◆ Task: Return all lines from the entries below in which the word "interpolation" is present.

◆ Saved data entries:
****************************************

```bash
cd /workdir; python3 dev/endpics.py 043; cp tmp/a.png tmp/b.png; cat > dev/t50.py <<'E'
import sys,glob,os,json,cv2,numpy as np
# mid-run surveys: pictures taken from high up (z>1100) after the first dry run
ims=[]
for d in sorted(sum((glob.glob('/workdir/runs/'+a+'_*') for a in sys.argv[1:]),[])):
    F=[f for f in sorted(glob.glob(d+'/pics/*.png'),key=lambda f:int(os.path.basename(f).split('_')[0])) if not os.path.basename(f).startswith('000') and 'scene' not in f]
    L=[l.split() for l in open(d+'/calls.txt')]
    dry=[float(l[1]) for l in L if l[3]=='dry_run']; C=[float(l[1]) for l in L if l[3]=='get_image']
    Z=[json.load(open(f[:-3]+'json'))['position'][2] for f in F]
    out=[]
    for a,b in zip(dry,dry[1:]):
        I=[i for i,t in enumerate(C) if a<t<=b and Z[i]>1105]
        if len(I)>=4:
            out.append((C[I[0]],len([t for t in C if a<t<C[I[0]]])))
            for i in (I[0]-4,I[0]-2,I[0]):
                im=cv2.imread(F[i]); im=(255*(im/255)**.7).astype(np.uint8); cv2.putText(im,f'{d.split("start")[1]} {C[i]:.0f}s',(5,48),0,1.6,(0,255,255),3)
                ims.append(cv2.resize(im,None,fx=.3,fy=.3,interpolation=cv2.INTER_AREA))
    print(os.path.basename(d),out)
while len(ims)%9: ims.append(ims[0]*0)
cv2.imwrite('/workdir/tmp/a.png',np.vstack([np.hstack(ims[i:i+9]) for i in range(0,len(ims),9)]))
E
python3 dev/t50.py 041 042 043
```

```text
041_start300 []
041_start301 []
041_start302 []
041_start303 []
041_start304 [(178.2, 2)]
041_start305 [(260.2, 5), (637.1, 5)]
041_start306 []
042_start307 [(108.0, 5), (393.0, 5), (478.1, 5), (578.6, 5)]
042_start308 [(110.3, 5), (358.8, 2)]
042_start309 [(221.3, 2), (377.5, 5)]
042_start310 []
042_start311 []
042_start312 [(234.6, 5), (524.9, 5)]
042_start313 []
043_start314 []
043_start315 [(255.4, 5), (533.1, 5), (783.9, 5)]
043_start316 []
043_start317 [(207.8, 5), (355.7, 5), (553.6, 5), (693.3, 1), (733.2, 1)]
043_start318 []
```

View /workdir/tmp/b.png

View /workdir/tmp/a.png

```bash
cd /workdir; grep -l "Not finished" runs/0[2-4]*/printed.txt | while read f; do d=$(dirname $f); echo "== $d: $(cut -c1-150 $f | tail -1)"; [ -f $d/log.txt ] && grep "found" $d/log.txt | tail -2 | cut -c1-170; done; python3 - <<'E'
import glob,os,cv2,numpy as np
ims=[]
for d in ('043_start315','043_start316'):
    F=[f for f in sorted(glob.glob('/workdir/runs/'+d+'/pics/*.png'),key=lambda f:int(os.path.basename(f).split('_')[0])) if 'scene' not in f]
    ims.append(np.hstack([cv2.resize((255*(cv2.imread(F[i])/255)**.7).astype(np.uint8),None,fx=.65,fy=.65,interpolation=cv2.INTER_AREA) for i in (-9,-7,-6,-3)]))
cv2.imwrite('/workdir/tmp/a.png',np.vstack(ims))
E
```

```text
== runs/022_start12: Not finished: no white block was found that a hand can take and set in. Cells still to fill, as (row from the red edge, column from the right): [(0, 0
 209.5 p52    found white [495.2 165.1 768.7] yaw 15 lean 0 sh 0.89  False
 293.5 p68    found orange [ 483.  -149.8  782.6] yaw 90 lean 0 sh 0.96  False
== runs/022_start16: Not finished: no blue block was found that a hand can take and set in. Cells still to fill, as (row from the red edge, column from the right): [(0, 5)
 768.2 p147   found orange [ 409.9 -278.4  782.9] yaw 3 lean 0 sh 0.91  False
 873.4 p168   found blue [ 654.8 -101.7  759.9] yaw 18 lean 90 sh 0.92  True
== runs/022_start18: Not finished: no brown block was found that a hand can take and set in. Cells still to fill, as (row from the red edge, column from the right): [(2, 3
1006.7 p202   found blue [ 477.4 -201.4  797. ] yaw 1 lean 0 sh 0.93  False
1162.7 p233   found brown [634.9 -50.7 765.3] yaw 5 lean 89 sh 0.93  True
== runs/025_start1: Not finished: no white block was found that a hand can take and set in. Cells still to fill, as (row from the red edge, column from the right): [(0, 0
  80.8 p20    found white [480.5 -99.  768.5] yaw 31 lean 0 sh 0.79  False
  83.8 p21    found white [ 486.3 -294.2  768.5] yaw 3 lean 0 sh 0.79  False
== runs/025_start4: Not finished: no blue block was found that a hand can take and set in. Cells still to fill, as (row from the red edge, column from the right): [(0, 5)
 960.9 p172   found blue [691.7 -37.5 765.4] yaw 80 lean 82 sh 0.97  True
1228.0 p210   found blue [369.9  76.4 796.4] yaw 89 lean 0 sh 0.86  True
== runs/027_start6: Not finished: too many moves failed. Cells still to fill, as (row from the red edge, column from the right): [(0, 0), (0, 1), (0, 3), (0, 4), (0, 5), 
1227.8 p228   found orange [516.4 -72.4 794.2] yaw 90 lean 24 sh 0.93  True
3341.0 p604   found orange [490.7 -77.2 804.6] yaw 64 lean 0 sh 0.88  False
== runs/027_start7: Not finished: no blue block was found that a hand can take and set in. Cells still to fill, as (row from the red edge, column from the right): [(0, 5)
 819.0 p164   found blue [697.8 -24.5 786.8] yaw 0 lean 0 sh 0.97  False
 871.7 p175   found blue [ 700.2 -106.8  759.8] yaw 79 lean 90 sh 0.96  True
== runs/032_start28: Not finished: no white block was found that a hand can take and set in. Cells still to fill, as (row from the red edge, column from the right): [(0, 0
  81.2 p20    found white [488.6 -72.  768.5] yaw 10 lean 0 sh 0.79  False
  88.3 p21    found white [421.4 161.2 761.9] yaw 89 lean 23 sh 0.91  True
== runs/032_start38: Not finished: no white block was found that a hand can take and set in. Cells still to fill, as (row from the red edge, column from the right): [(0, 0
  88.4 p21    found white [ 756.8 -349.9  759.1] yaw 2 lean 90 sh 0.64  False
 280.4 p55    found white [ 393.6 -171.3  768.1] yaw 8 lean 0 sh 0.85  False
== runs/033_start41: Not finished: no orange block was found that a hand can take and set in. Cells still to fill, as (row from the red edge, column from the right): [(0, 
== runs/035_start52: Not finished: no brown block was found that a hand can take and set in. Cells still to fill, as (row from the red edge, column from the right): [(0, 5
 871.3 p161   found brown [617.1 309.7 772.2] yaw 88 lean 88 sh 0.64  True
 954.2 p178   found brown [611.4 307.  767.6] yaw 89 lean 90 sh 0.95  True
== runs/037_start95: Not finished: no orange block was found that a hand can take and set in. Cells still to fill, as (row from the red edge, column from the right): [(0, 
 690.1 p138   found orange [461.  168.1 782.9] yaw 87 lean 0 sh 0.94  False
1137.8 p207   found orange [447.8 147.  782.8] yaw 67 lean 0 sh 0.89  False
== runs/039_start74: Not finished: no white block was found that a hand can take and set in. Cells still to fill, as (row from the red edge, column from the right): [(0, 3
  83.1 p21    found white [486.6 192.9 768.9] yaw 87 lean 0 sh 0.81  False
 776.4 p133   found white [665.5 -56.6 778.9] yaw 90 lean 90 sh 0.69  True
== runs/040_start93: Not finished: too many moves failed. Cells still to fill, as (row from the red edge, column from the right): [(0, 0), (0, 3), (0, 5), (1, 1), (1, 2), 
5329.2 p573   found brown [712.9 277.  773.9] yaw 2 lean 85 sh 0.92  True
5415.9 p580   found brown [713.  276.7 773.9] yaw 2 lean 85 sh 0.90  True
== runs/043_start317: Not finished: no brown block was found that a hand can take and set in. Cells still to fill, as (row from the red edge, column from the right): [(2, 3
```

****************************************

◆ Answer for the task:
                ims.append(cv2.resize(im,None,fx=.3,fy=.3,interpolation=cv2.INTER_AREA))
    ims.append(np.hstack([cv2.resize((255*(cv2.imread(F[i])/255)**.7).astype(np.uint8),None,fx=.65,fy=.65,interpolation=cv2.INTER_AREA) for i in (-9,-7,-6,-3)]))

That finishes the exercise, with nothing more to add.